【北邦共和国 農北】〔西暦1605年夏〕
政権をとって5年・・・サヤカは革命途中から資金や物資の援助をしてくれた北邦(主に藤原財閥)の重役達と会談していた。
「今後も何とぞ。」
「いえ、こちらも【安全】が手に入るのなら必用な投資ですからな。」
安全とはソ連とポーランドの戦争で出る利益である。
ソビエトは革命によって王族や貴族の金を得ることができた。
それを使って人工国家ソビエト社会主義共和国連邦の土台を固めている最中である・・・最中であるが故に隣の強国ポーランドが鬱陶しかった。
(ポーランドのモロトフ・リッペントロップ協定の境界線まで奪わなければならない・・・安全面で。)
サヤカの頭の中では社会主義など革命の建前でしかない。
協力してきた貴族も一部を除き革命闘争中に亡くなった今、労働者と農民の国であるソ連は小さい内に農業改革を断行したのだ。
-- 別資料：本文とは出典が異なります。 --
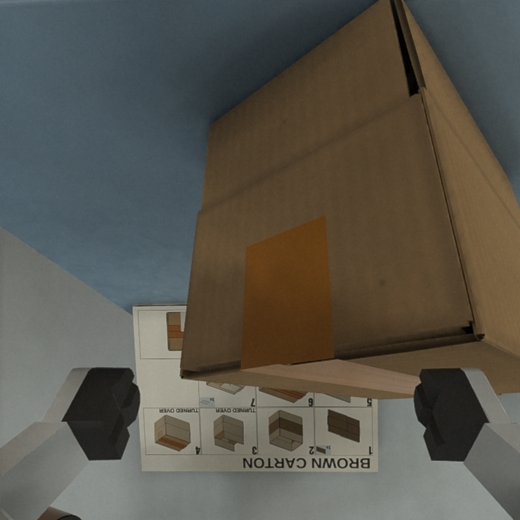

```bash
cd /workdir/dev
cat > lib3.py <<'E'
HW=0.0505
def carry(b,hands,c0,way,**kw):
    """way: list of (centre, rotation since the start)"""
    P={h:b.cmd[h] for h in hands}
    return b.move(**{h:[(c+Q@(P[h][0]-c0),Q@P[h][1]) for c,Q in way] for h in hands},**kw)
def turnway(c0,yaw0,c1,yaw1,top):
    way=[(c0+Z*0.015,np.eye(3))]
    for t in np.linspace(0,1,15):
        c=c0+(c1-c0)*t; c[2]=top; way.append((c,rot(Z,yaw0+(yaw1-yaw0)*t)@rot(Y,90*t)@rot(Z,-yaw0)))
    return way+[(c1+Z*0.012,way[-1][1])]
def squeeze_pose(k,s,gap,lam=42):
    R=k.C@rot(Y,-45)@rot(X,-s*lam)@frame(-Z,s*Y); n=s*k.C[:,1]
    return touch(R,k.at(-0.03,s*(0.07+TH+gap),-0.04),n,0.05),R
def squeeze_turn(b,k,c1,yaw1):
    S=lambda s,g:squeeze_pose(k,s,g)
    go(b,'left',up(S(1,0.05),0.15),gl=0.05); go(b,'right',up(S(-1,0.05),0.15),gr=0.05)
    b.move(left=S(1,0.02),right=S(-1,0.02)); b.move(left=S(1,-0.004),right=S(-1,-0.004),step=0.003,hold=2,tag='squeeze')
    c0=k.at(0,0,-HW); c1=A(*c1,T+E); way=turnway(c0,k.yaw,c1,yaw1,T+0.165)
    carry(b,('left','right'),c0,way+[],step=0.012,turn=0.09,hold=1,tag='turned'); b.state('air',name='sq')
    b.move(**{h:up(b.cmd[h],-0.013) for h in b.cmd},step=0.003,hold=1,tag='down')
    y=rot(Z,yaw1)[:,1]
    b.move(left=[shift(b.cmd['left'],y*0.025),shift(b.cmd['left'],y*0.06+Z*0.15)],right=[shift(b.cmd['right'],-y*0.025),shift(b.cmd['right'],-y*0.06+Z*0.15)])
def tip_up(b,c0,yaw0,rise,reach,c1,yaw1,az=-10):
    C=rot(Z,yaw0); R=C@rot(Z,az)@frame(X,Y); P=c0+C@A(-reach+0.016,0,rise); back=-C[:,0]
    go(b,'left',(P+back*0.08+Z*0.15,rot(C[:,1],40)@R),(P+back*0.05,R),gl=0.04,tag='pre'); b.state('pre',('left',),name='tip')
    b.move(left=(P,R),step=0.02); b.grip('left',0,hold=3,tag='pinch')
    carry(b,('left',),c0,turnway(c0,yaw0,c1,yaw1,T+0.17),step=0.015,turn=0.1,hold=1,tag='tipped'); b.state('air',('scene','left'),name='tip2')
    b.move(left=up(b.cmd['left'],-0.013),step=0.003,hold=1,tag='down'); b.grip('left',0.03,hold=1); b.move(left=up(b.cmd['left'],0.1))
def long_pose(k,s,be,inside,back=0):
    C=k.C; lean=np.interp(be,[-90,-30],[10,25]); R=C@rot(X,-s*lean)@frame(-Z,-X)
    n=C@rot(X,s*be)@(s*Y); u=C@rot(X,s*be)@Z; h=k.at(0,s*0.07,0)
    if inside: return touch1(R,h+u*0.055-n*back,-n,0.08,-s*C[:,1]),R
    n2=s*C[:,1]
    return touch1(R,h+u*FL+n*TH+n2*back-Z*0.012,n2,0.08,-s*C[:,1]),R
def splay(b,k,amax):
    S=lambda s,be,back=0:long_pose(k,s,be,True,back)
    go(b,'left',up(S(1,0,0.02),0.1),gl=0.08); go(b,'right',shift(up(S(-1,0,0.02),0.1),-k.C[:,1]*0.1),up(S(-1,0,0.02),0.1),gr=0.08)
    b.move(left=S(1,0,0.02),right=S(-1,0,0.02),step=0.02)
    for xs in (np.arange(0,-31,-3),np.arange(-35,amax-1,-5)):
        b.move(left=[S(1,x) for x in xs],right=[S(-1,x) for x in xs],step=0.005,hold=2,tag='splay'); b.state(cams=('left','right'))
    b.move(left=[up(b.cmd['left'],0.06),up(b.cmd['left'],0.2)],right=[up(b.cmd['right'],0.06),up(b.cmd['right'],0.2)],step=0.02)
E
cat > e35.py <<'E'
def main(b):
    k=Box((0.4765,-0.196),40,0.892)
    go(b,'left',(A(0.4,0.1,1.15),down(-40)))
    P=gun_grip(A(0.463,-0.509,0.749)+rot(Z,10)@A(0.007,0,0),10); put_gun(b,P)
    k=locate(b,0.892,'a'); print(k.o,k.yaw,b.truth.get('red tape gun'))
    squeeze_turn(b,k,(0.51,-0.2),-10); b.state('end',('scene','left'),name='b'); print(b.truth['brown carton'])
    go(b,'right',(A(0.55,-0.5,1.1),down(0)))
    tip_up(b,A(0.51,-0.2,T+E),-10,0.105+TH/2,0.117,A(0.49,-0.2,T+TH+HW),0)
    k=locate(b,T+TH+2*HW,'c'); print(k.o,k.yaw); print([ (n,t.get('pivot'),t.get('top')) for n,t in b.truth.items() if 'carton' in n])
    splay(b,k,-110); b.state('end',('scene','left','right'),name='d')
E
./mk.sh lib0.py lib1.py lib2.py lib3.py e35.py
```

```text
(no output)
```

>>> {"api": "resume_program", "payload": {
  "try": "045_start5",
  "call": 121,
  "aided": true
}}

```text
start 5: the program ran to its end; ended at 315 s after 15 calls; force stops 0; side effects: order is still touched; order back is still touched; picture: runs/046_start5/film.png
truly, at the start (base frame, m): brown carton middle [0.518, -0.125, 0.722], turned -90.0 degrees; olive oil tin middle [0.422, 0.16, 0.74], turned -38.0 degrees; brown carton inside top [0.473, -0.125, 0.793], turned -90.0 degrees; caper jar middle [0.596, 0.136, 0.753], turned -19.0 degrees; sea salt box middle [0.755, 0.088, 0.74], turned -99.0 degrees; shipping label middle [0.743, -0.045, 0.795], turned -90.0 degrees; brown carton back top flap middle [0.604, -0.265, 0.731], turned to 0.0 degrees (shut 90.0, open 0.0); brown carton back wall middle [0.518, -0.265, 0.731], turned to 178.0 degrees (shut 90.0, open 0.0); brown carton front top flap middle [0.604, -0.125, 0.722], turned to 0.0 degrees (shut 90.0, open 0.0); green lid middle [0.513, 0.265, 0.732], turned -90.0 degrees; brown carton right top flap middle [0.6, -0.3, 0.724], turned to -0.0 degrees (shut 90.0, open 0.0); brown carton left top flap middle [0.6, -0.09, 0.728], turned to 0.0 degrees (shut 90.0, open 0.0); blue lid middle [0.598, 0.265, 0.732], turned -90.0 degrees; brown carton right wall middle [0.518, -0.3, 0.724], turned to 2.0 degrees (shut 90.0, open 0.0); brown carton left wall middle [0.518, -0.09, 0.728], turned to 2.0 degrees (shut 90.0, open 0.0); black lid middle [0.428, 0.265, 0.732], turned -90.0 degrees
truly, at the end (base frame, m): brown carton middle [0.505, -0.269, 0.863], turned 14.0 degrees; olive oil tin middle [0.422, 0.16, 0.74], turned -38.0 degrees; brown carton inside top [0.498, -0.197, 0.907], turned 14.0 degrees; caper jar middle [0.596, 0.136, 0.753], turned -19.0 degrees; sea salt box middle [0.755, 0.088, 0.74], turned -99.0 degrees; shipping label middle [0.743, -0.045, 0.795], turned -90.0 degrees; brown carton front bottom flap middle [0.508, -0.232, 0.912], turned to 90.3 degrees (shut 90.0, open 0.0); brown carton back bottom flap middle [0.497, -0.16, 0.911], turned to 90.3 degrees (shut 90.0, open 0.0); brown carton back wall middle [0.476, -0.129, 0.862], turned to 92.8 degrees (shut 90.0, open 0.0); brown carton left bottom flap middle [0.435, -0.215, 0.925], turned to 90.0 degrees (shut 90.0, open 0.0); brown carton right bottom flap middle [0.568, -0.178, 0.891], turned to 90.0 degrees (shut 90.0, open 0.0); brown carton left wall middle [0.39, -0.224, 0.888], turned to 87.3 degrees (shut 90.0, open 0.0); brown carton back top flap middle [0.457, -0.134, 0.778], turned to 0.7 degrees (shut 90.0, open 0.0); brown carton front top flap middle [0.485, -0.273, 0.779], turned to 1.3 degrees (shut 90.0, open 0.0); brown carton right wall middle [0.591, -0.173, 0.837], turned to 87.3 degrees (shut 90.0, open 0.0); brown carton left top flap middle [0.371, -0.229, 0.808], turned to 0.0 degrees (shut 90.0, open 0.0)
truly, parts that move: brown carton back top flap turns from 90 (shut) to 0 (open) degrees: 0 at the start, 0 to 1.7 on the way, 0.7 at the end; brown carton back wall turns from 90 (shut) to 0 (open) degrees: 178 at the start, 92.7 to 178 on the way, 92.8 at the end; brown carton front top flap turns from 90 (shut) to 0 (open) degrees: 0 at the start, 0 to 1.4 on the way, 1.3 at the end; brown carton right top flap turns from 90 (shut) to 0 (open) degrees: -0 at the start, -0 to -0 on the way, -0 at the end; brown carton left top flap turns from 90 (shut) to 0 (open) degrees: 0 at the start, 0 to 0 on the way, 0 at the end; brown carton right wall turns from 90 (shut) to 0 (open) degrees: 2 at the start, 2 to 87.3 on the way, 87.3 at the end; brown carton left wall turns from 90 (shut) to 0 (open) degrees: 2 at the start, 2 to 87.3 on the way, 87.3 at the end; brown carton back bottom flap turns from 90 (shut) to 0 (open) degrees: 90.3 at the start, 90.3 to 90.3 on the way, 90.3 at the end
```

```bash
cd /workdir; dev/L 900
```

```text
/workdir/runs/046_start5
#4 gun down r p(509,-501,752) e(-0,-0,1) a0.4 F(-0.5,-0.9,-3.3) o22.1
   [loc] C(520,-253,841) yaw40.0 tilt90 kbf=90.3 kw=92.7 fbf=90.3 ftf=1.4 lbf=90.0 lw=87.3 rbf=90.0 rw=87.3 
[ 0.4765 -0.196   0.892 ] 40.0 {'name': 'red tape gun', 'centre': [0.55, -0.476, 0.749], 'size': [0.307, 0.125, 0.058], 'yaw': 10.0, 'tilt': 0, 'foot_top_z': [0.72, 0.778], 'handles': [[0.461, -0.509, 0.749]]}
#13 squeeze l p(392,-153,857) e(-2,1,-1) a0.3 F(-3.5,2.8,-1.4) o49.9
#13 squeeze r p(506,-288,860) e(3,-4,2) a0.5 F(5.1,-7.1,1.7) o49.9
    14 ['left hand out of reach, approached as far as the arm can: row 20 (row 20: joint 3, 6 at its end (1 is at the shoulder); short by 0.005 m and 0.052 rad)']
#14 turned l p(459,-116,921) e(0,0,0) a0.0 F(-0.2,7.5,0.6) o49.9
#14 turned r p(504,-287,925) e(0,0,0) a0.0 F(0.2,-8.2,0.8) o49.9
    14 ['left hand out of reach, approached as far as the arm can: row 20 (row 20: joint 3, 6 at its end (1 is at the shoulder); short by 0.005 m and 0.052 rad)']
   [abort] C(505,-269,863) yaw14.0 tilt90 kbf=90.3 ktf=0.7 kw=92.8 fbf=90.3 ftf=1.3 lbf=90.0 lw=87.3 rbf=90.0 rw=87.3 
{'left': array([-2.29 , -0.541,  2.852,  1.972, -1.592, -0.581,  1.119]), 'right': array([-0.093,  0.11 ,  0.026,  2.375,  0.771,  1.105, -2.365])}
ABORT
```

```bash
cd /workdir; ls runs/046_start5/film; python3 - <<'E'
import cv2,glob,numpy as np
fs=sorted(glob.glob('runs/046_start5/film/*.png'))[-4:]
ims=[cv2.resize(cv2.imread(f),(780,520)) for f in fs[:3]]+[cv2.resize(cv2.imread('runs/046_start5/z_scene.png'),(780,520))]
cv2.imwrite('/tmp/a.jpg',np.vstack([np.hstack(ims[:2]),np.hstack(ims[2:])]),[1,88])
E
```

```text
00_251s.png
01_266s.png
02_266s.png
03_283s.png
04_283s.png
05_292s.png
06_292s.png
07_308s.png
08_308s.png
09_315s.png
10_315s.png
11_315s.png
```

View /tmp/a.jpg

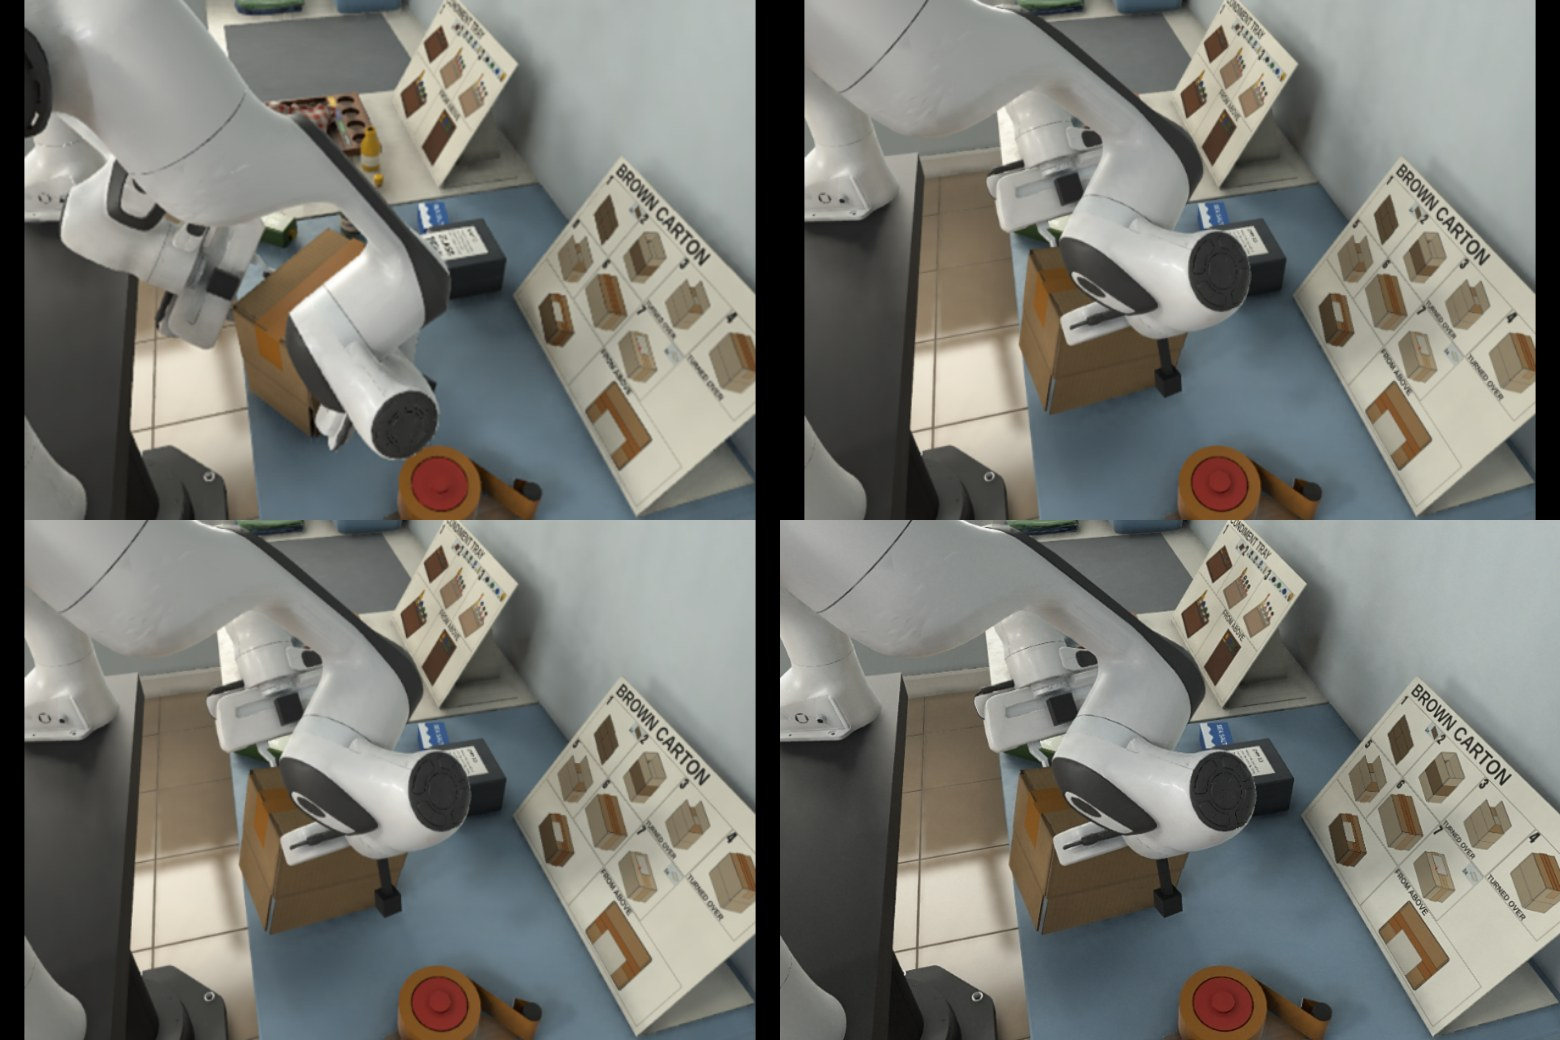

まず北邦から農業顧問と作物を買って自国の生産性を高めていっる・・・ここまでが建国からの5年間である。
北邦は農業大国でもあるので農作物を輸出したいのであまりソ連の農業推進に賛成していないが、革命による農地の荒廃はそれを黙らせるほど酷かったのだ。
また、ウクライナの穀倉地もまだ手に入れてないため本当に死に絶えの小動物でしか今のソ連はなかった。
(役回りがこんなのばっかり・・・。)
前世から苦労が絶えない彼女はそれでもニコニコと藤原財閥のご機嫌をとった。
・・・まぁサヤカの苦労はロシア人には好意的に受け取られているのはせめてもの救いだろう。
【青森】
北邦を挟んだ赤い国が七難八苦しているのを知らない青森では水銀燈の改革が実を結んでいた。
貿易摩擦覚悟の輸出の大攻勢は北海道の道民の意欲向上に繋がった。
「青森何かに負けるな!!」
「北邦に勝つぞ!!」
両者の意地のぶつかり合いは青森が優勢だった。
まず賃金の違いがあり、更に北邦製品の転売が可能な青森はとにかく金、銀を溜め込むことができた。
煽りはそのまま江戸幕府・・・ではなく豊臣家に直撃した。
二代目将軍徳川秀忠は北邦の貿易を開始、江戸で同じ商品は売れないので大坂が狙われたのだ。
良くも悪くも豊臣は成金であったため金遣いが荒いため散財の限りを尽くした。
それは徳川への嫌がらせでもあり、見栄でもあったが・・・その金は青森以下奥州、関東にばらまかれた。
数十年前倒しの貨幣経済が浸透したことにより更に青森の製品が売りやすくなるという未曾有の好景気となっていた。
・・・まぁ北邦も儲けてはいるが。